The system is designed to allow users to prototype and build new objects on the same machine. Inkbit's current industrial printer has 16 printheads to create multi-material parts and a print block large enough to produce hundreds of thousands of fist-sized products each year (or a smaller number of larger products). The non-contact inkjet design of the machine means that increasing the size of later iterations will be as simple as enlarging the print block.
"Previously, people could make prototypes with multi-material printers, but they could not really make the final parts," says Matusik, noting that post-processing of Inkbit parts can be fully automated. "It's something that is not possible with other manufacturing methods."

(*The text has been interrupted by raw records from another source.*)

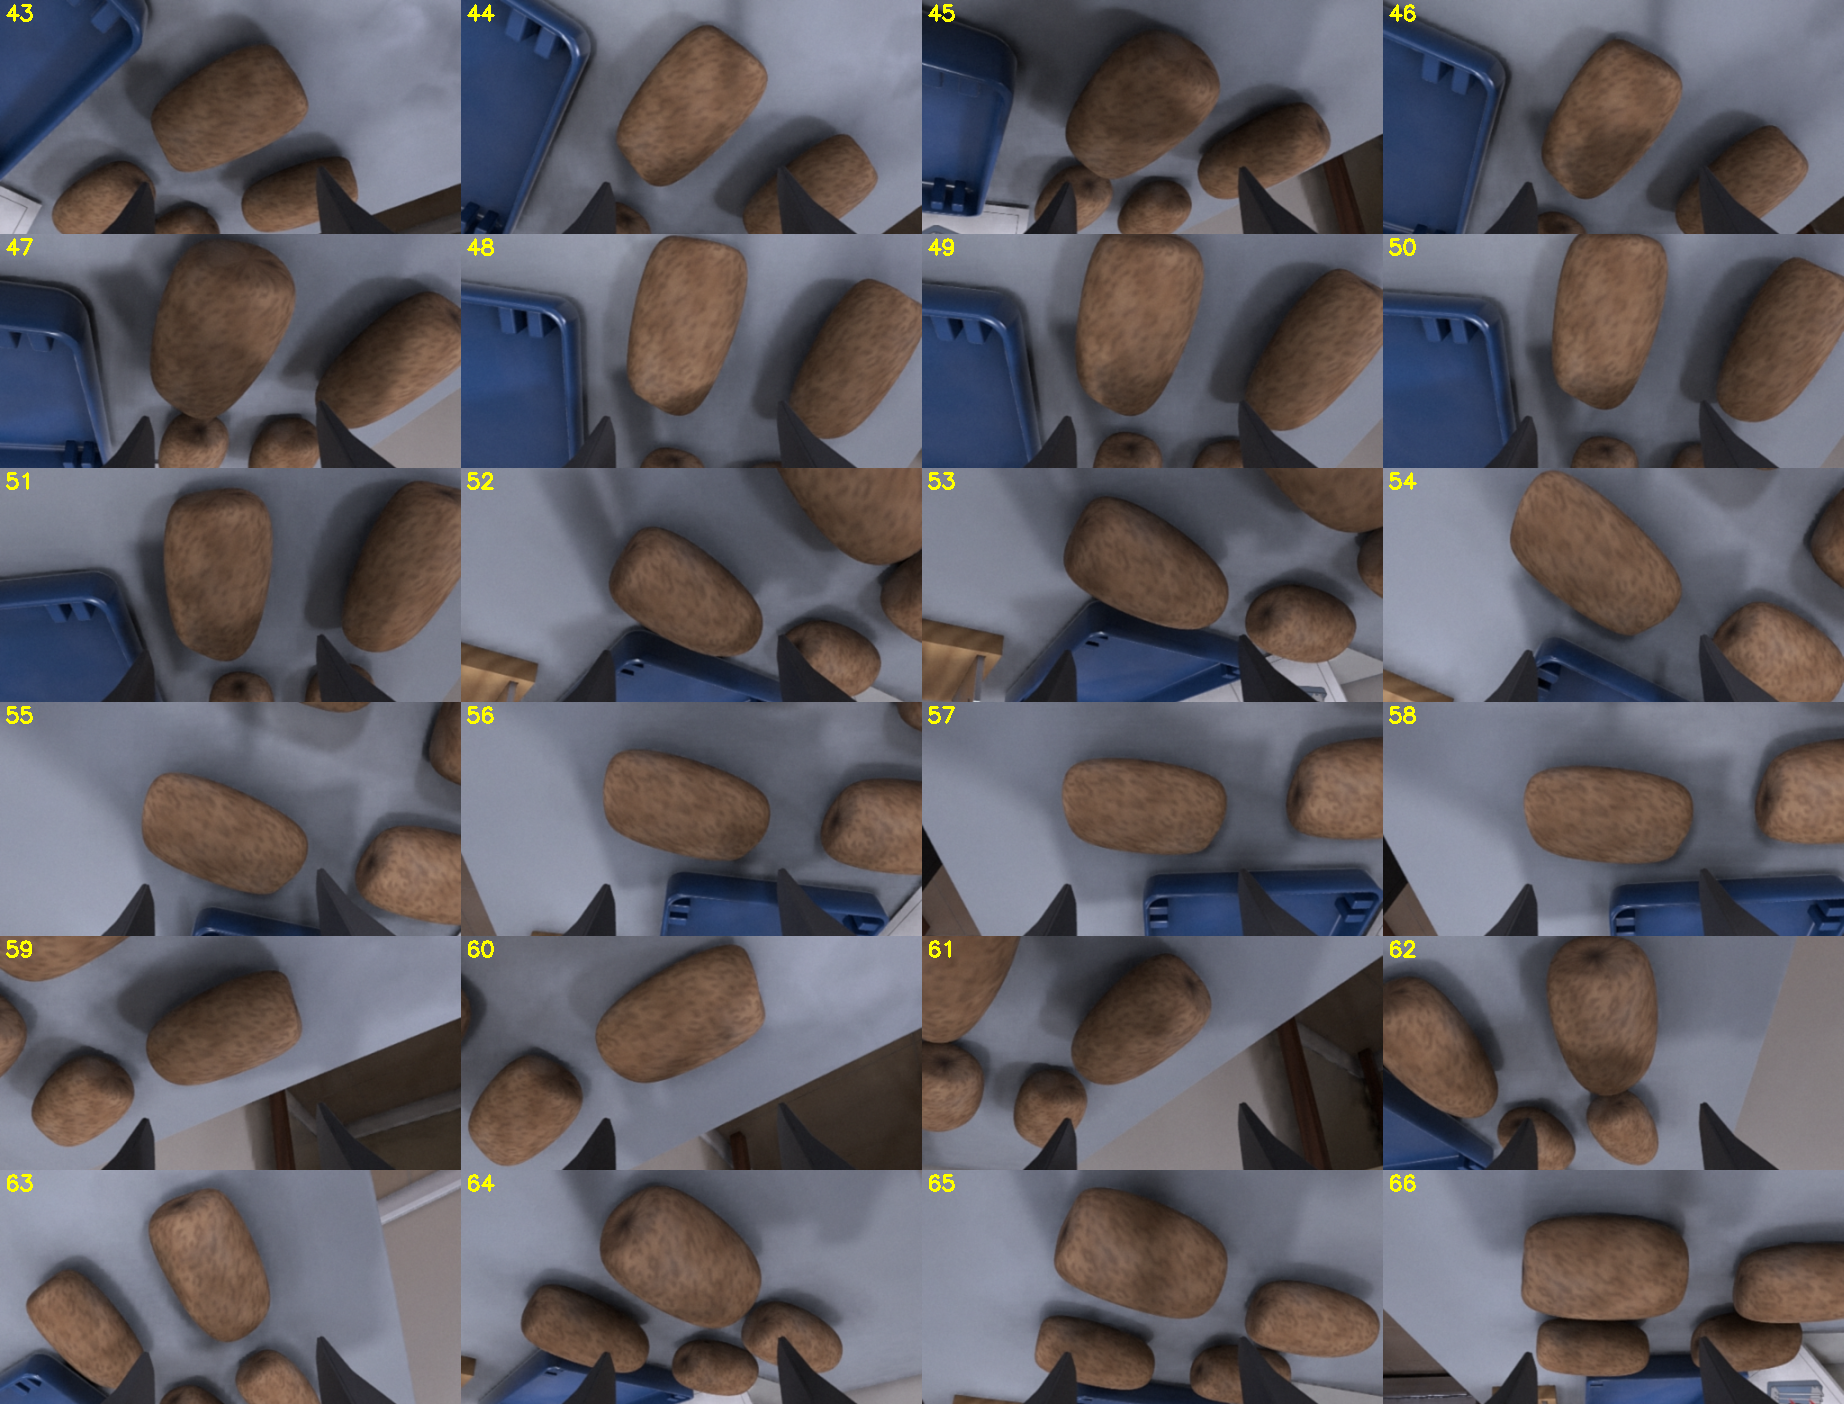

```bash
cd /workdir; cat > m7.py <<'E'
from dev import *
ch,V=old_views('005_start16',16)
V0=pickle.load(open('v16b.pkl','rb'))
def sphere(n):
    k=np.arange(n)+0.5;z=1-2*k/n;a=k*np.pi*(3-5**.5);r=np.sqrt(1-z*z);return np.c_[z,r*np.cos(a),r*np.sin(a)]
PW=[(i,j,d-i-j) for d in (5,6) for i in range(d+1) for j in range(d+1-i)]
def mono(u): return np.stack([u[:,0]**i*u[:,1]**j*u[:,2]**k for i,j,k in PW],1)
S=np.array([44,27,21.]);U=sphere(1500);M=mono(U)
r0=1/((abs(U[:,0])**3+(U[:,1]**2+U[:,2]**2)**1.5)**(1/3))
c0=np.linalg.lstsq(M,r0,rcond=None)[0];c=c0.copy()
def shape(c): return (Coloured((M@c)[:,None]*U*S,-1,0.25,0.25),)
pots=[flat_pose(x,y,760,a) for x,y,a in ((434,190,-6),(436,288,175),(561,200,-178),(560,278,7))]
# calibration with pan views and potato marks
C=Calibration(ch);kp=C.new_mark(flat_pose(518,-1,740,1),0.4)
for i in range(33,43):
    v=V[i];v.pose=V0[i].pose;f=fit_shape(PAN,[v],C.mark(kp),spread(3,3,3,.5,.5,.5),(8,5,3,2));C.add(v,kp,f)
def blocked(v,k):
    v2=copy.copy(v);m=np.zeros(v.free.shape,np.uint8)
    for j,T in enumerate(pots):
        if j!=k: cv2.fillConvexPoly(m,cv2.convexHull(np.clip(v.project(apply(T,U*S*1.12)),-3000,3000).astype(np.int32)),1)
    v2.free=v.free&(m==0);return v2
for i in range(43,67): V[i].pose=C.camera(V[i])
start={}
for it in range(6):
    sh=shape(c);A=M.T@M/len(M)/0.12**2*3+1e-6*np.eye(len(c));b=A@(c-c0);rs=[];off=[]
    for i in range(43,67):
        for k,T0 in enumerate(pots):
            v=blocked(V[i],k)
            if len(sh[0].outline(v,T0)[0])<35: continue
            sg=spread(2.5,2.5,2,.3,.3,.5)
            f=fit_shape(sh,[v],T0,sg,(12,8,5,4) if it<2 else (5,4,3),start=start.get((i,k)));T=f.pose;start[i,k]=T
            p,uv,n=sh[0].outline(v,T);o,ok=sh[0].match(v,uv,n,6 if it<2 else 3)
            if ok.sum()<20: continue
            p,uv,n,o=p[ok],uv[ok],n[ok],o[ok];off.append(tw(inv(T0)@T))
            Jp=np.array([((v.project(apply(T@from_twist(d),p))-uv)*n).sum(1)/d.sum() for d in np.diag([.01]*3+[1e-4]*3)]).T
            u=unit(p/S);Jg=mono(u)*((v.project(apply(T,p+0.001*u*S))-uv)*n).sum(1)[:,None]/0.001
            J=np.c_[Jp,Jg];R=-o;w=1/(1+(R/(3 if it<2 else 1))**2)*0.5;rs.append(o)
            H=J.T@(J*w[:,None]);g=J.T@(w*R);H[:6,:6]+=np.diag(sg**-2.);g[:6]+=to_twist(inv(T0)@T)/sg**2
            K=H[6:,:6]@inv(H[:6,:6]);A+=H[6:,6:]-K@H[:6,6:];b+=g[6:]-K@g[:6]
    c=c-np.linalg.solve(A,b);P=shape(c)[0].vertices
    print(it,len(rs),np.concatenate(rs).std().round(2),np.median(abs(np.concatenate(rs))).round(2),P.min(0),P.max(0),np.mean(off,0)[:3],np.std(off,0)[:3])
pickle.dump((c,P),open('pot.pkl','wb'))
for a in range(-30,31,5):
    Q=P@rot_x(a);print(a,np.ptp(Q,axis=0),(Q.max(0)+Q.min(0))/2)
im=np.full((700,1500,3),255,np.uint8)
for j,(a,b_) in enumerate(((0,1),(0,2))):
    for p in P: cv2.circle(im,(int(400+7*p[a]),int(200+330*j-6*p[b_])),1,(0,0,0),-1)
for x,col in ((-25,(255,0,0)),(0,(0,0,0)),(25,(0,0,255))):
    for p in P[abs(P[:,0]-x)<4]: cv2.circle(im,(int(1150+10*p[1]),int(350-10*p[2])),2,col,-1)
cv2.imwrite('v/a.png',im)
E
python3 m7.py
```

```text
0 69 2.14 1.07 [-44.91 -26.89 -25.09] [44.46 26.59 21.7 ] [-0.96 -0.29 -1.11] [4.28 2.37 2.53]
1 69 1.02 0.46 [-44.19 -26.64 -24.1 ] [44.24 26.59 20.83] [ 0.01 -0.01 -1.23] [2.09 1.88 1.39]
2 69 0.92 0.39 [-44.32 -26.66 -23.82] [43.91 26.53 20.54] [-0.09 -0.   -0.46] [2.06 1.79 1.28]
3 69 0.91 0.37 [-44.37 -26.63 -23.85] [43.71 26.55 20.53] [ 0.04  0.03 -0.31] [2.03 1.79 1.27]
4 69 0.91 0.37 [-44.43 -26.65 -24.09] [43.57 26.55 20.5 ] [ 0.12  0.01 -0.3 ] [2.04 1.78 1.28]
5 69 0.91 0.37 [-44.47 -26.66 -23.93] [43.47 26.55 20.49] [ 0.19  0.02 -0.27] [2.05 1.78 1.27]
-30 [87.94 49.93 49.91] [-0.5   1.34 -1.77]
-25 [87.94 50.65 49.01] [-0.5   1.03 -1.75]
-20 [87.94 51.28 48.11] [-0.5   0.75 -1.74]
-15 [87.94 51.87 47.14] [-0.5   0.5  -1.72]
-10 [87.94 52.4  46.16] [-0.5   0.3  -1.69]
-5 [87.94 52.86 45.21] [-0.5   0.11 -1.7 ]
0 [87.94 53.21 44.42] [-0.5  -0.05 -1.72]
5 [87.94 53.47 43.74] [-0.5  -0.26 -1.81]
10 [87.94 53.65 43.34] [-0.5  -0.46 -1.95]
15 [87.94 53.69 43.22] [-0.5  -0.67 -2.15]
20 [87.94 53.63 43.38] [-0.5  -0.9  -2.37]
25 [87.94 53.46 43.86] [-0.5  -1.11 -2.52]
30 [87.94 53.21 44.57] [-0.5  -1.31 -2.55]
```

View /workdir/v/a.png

The Inkbit 3D printer can produce multi-material objects (such as the pinch valve shown above) at high volume. Courtesy of Inkbit
The new capabilities of the Inkbit machine mean that some of the materials that the founders want to print with are not available. The company has therefore created some of its own chemicals to push the performance of their products to the limit. An exclusive system for mixing two materials just before printing will be available on Inkbit printers delivered next year. The two-part chemistry mixing system will allow the company to print a wider range of technical grade materials.
Johnson and Johnson, strategic partner of Inkbit, is in the process of acquiring one of the first printers. The MIT Startup Exchange Accelerator (STEX25) has also helped to expose Inkbit to large companies such as Amgen, Asics, BAE Systems, Bosch, Chanel, Lockheed Martin, Medtronic, Novartis, and others.
Today, the founders spend much of their time forming product design teams that have never been able to 3D print their products – not to mention incorporating them. from electronic components to 3D printed parts.
Designers and inventors may have to wait a while before taking full advantage of the possibilities offered by integrated multi-material 3D printing. But for now, Inkbit strives to ensure that when this future comes, the most imaginative people will have a machine to work with.
"Some are so ahead of their time," says Matusik. "I think it will be really fascinating to see how people will use it for finished products."